Il marito, si chiama?
“Daniele”.

Quando le è capitato – se le è capitato finora – di piangere di dolore vero e quando di emozione?

“Di dolore vero per una persona che è mancata di tumore – una vicina di casa, che mi ha fatto molto star male perché è stata una cosa improvvisa e ha lasciato il marito e due figli piccoli; e si chiamava Wilma –, invece, ho pianto di felicità è quando ho visto la prima ecografia di mio figlio”.

Come è stata la sua infanzia? Ricorda tanti raggi di felicità oppure anche qualche nuvola di tristezza?

“Un po' di dolore perché i miei genitori quand'ero piccola erano già in lotta tra di loro e poi si sono separati. Quindi, conservo un po' di ricordi negativi sotto l'aspetto affettivo. Mi sono rassegnata, dicendo tra me e me “speriamo che tutti i genitori non siano così, ma che si vogliano bene”. Sono cresciuta portandomi dentro e dietro questo dubbio, questo interrogativo”.

Il dolore matura, indurisce i caratteri o fa impazzire le persone colpite?

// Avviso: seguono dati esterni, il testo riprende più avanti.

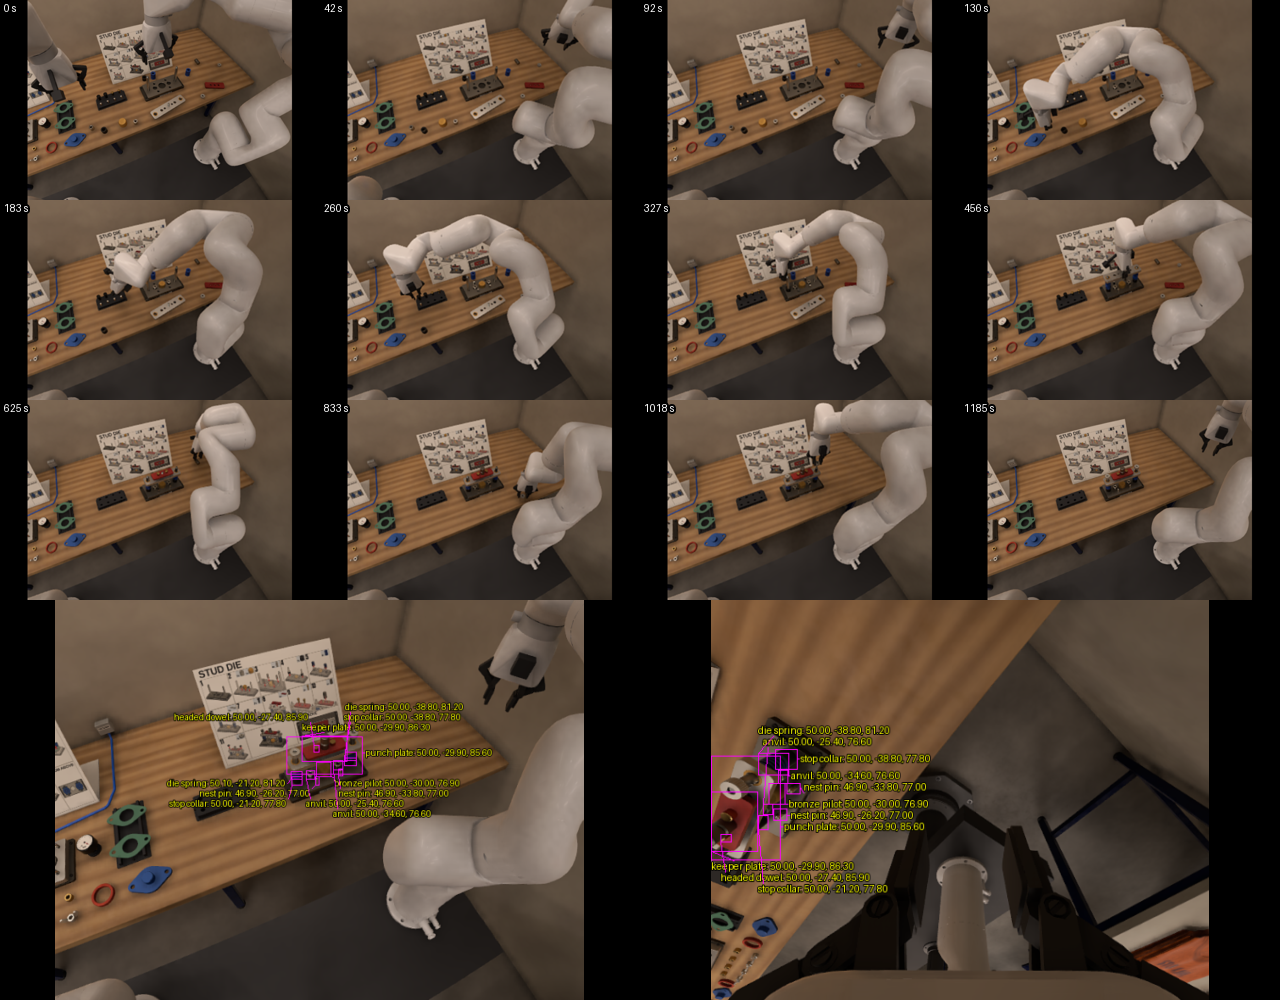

“Per me, matura molto. Matura, sì”.

E' vero che chi è nella sofferenza viene abbandonato a se stesso, al contrario invece di chi ha tutto, è fortunato, è un vincente?

“Dipende. Secondo me, no, perché le persone vere rimangono vicine anche quando le cose non vanno bene. Io, quasi quasi, a pensarci bene, preferisco i momenti difficili a quelli in cui le persone ti fa i complimenti”.

Finora in Elisa Rigaudo ha vinto di più il cuore o la ragione?
“Il cuore”.

Diceva Dante Alighieri: “pene d'amore, pene d'inferno”. Lei ha mai sofferto per un amore vero?

“Eh, sì, ho pianto, per amore, però, sono convinta che questa sofferenza mi è servita, in quanto mi ha fatto crescere, maturare sicuramente”.

Ha paura della morte?
“Sì, mi spaventa”.

Cosa in particolare? Il timore di non vedere più nessuno dei suoi cari o il terrore di dover soffrire molto per una malattia?

“Perché penso di non vedere più nessuno, che tutto sia finito”.

E' superstiziosa?

“Eh, un po'. Ultimamente, ho voluto togliermi di dosso e dalle gare tutte quelle scaramanzie che avevo, perché mi ero fissata troppo”.

Il sogno e il rammarico più grande di Elisa maratoneta?

“Beh, il sogno a livello sportivo è quello di prendermi ancora qualche bella soddisfazione alle prossime Olimpiadi di Londra, nel 2012”.

Un'altra medaglia?

“Sì e di salire sul podio più alto. Quello personale è di allargare la mia famiglia a tre figli”.

Di cosa, Elisa, non dobbiamo mai dimenticarci nella vita di tutti i giorni?

“Il rispetto per se stessi, ma, soprattutto, nei confronti degli altri”.

Non ha mai giocato a calcio?

“Eh, no, no, perché avevo i piedi troppo scarsi. Una volta, mentre giocavo, ho riportato una frattura alla tibia della gamba destra, e allora ho capito di avere un piede che svirgola un po'. Però, tutto sommato, riesco a mettere il piede abbastanza dritto”.

Simpatizza per qualche squadra?

“Sono juventina, essendo piemontese”.

Ha un idolo?
“Del Piero, perché è una bella e grande persona. Ho avuto modo di conoscerlo a Torino ed è una persona che in quel mondo lì è riuscita a rimanere normale”.

In che ruolo giocava Elisa Rigaudo?

“Attaccante, però, ero più quella che correva che quella che prendeva la palla”.

Attaccante in quegli sprazzi di calcio giocato; e nella vita, che cosa: attaccante, centrocampista, difensore, portiere?

“Adesso come adesso, visto che sono diventata un po' più equilibrata, forse centrocampista. Una volta ero più attaccante. Oggi sono diventata più osservatrice e meno impulsiva”.

Quando nascerà il pargoletto?

“Credo intorno a metà settembre”.

Magari il 17, che è il numero della stella e la data della sua nascita?

“Se nascesse il 17, per me sarebbe perfetto”.

Grazie Elisa e in bocca al lupo! E arrivederci sul massimo gradino del podio a Londra 2012.

“Grazie, arrivederci e buona giornata!”